Richard Gouraige

No. 76 – St. Louis Battlehawks
- Position: Offensive tackle
- Roster status: Active

Personal information
- Born: October 15, 1998 (age 27) Tampa, Florida, U.S.
- Listed height: 6 ft 5 in (1.96 m)
- Listed weight: 308 lb (140 kg)

Career information
- High school: Cambridge Christian (Tampa)
- College: Florida (2018–2022)
- NFL draft: 2023: undrafted

Career history
- Buffalo Bills (2023–2025); St. Louis Battlehawks (2026–present);

Career NFL statistics as of 2024
- Games played: 1
- Stats at Pro Football Reference

= Richard Gouraige =

American football player (born 1998)

Richard Gouraige (born October 15, 1998) is an American professional football offensive tackle for the St. Louis Battlehawks of the United Football League (UFL). He played college football for the Florida Gators.

== Early life ==
Gouraige grew up in Tampa, Florida and attended Cambridge Christian School where he lettered in football and basketball. He was rated a four-star recruit and committed to play college football at Florida over offers from Ole Miss, Clemson, North Carolina, Florida State and Alabama.

== College career ==
During Gouraige's true freshman season in 2018, he only appeared in two games and earned a redshirt. During the 2019 season, he appeared in 12 games and started five of them at left guard and made the record for the 16th passing offense in the country by blocking for an offense in 6.5 yards per play. During the 2020 season, he appeared and started in all 12 games. He finished the season by helping the Gators achieve the record of passing yards per game with 378.6 yards, ranking eighth nationally with 7.28 yards per play and ninth with 509.8 yards per game. During the 2021 season, he started 12 games at left tackle and finished the season by helping the offense stay in the top 16 offense, blocking for 717 total yards during a game against Samford which made this the second in program history and third most by a team that season. During the 2022 season, he played and started all 13 games at left tackle and finished the season with 1.3 sacks per game.

== Professional career ==

Pre-draft measurables
| Height | Weight | Arm length | Hand span | Wingspan | 40-yard dash | 10-yard split | 20-yard split | 20-yard shuttle | Three-cone drill | Vertical jump | Broad jump | Bench press |
| 6 ft 5 in (1.96 m) | 306 lb (139 kg) | 34 in (0.86 m) | 10 in (0.25 m) | 6 ft 9+1⁄8 in (2.06 m) | 5.41 s | 1.90 s | 3.15 s | 4.90 s | 8.00 s | 22.5 in (0.57 m) | 8 ft 1 in (2.46 m) | 24 reps |
All values from NFL Combine/Pro Day

=== Buffalo Bills ===
On April 29, 2023, Gouraige was signed to the Buffalo Bills as an undrafted free agent after going unselected in the 2023 NFL draft. He signed a reserve/future contract with Buffalo on January 22, 2024.

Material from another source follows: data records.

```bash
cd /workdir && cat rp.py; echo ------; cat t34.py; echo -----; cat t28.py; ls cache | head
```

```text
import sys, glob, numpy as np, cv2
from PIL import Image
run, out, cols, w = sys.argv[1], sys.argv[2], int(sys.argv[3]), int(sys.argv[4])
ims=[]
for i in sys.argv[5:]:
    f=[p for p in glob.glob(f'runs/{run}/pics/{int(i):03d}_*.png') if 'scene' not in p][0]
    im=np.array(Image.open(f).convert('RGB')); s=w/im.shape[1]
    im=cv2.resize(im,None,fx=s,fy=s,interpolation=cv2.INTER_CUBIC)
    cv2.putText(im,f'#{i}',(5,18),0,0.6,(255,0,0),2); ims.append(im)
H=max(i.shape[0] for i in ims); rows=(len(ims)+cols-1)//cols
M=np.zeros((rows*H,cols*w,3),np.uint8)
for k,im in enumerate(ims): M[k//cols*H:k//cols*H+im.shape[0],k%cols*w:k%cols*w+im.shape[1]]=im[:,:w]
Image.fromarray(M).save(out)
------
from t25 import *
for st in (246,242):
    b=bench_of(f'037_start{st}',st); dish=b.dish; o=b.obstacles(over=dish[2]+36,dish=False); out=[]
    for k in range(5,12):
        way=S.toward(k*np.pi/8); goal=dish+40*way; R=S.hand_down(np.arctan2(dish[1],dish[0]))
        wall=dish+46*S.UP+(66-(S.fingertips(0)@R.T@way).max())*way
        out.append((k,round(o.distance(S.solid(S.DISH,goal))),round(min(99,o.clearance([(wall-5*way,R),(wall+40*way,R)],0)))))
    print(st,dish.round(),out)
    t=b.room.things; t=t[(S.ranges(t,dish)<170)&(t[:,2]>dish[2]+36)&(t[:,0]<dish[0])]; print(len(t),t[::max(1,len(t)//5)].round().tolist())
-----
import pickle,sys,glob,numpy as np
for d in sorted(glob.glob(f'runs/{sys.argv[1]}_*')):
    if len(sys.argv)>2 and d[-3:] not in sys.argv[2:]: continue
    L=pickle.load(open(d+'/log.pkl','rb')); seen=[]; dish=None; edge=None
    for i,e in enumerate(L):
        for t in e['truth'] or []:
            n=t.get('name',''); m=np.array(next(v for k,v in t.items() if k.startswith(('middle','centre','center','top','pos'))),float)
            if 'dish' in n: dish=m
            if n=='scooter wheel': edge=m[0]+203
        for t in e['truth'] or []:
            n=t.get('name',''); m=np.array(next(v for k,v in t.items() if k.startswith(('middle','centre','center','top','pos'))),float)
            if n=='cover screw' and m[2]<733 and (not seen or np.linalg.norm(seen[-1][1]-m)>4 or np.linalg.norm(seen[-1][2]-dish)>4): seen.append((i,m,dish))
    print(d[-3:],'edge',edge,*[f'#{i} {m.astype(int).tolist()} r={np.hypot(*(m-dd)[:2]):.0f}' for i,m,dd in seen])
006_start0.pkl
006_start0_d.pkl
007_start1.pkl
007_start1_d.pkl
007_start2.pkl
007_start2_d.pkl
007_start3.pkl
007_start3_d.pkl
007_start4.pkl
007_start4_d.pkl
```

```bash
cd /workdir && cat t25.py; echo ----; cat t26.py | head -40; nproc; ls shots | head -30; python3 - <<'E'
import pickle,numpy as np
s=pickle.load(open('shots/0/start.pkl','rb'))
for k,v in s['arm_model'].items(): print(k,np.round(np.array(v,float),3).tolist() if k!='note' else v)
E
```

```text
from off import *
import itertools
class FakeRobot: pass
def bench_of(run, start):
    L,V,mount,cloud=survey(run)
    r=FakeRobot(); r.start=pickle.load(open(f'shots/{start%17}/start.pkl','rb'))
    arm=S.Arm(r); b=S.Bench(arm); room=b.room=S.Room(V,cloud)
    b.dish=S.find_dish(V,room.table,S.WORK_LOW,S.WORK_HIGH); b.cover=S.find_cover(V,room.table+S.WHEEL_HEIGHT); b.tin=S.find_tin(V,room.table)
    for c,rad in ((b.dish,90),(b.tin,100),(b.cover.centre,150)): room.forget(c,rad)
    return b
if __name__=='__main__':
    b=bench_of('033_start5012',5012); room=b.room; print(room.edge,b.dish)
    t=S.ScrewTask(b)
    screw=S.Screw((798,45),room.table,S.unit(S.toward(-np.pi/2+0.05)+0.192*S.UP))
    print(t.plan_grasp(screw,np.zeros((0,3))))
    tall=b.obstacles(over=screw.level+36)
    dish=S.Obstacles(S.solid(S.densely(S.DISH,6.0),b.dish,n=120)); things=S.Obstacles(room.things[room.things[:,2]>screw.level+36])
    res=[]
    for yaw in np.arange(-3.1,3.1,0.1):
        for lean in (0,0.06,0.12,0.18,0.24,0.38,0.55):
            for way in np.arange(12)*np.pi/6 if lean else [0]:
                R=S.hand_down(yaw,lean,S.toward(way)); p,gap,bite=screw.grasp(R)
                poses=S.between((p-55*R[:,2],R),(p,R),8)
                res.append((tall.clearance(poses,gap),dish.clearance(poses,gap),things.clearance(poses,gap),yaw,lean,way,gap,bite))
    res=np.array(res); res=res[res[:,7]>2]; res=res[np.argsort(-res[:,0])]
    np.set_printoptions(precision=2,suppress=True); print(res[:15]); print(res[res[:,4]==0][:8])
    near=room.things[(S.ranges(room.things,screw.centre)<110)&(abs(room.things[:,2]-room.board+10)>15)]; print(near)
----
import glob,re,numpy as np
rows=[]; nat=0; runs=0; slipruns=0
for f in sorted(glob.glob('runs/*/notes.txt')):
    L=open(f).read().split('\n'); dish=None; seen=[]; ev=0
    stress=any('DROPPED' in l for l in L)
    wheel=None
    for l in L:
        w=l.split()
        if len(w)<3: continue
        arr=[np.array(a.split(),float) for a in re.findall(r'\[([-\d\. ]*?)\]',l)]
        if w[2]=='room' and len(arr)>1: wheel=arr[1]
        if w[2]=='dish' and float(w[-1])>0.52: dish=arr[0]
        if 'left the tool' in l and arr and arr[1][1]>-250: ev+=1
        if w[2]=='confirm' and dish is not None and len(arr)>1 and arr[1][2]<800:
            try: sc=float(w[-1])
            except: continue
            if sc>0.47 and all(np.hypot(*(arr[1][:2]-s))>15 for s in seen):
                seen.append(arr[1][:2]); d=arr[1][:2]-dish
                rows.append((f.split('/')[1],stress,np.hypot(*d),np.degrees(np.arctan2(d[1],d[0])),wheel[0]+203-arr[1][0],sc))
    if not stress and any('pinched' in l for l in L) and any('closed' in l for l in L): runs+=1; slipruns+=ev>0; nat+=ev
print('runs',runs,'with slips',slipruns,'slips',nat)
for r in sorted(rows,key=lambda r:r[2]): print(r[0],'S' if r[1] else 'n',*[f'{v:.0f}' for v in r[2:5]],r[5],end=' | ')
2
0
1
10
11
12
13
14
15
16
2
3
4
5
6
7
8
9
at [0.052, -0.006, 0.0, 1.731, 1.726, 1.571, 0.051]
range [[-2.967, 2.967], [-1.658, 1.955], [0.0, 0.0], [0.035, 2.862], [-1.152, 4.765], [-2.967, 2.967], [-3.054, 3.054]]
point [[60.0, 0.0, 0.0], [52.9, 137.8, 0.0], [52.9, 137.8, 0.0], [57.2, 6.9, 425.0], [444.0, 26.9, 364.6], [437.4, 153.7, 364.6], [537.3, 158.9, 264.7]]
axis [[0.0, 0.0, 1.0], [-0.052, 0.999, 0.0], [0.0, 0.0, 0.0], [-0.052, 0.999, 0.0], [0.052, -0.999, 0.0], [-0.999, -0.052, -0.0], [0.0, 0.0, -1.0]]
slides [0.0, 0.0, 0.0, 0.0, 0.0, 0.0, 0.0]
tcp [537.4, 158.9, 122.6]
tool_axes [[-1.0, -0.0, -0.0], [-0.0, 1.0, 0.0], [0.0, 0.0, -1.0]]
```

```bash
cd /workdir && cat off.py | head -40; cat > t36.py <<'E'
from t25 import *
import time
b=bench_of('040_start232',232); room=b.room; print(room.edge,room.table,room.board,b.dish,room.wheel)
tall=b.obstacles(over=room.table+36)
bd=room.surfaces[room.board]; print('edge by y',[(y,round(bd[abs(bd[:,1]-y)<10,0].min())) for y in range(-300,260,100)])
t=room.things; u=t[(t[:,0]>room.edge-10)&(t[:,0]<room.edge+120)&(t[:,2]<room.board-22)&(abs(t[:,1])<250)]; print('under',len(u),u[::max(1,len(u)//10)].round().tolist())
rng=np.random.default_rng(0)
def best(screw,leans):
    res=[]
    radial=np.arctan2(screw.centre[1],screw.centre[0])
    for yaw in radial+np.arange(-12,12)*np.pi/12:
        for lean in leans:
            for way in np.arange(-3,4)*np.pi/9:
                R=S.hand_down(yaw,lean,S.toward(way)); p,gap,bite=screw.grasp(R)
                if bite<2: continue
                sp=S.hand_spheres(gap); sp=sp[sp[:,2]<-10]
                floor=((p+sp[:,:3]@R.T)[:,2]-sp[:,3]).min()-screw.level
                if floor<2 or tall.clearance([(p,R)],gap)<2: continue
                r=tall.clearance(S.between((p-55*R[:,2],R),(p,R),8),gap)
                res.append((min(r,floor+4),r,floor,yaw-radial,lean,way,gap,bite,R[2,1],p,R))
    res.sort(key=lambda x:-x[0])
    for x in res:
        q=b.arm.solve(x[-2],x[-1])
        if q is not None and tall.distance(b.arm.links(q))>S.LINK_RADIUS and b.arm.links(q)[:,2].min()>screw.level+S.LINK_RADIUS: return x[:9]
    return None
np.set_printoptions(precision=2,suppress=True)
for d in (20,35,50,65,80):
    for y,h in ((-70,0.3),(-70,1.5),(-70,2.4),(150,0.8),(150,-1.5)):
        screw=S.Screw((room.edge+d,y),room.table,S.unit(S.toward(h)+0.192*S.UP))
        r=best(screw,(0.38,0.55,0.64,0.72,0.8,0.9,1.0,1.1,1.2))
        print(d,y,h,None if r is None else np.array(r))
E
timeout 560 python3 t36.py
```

On August 27, 2024, Gouraige was released by the Bills as part of final roster cuts, and re-signed to the practice squad.

Gouraige was elevated from the practice squad to the active roster for the November 17, 2024 game against the Kansas City Chiefs. He signed a reserve/future contract on January 28, 2025.

On August 26, 2025, Gouraige was released by the Bills as part of final roster cuts. He was re-signed to the practice squad on December 24. Gouraige was released by Buffalo on January 6, 2026.

=== St. Louis Battlehawks ===
On January 14, 2026, Gouraige was selected by the St. Louis Battlehawks of the United Football League (UFL).